Norma Swenson, an author of the 1970s global bestseller Our Bodies, Ourselves, died May 11 at age 93. The New York Times reported that Swenson "was working to educate women about childbirth, championing their right to have a say about how they delivered their babies, when she met the members of the collective that had put out the first rough version of what would become the feminist health classic Our Bodies, Ourselves. It was around 1970, and she recalled a few of the women attending a meeting she was holding in Newton, Mass., where she lived. It did not go well. One of them shouted at her, 'You are not a feminist, you'll never be a feminist and you need to go to school!' "
"I was stricken," Swenson recalled in a StoryCorps interview in 2018. "But also feeling that maybe she was right. I needed to know more things."
Despite the initial tension, the members of the Boston Women's Health Book Collective invited Swenson to join their group, and she went on to help create Our Bodies, Ourselves. The New England Free Press published an initial rough version in 1970 and it became an immediate underground success, selling 225,000 copies.

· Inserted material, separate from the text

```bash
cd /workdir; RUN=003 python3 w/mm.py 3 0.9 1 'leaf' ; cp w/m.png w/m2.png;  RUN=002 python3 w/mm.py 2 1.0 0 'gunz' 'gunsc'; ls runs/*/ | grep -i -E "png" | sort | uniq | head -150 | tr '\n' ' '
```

After Simon & Schuster published the book in 1973, "much gussied up and expanded, it became a juggernaut," the Times noted.
In 1977, Swenson and Judy Norsigian, another core member of the collective, toured 10 European countries to meet with women's groups who were putting together their own versions of Our Bodies, Ourselves. Swenson would later help oversee the international editions and adaptations, as well as lecture around the world.
"Norma was always committed to an intersectional approach," Norsigian said. "She made sure the activism could fit people's lifestyles. How they could do things with limited resources. How to tailor the work to specific communities in less industrialized countries. She helped breastfeeding support groups in the Philippines, for example, and met with a doctor in Bangladesh who was advocating for indigenous production of essential drugs."
Last updated in 2011, Our Bodies, Ourselves has sold more than four million copies and been translated into 34 languages. The nonprofit behind the book, which provides health resources to women, is now based at Suffolk University in Boston.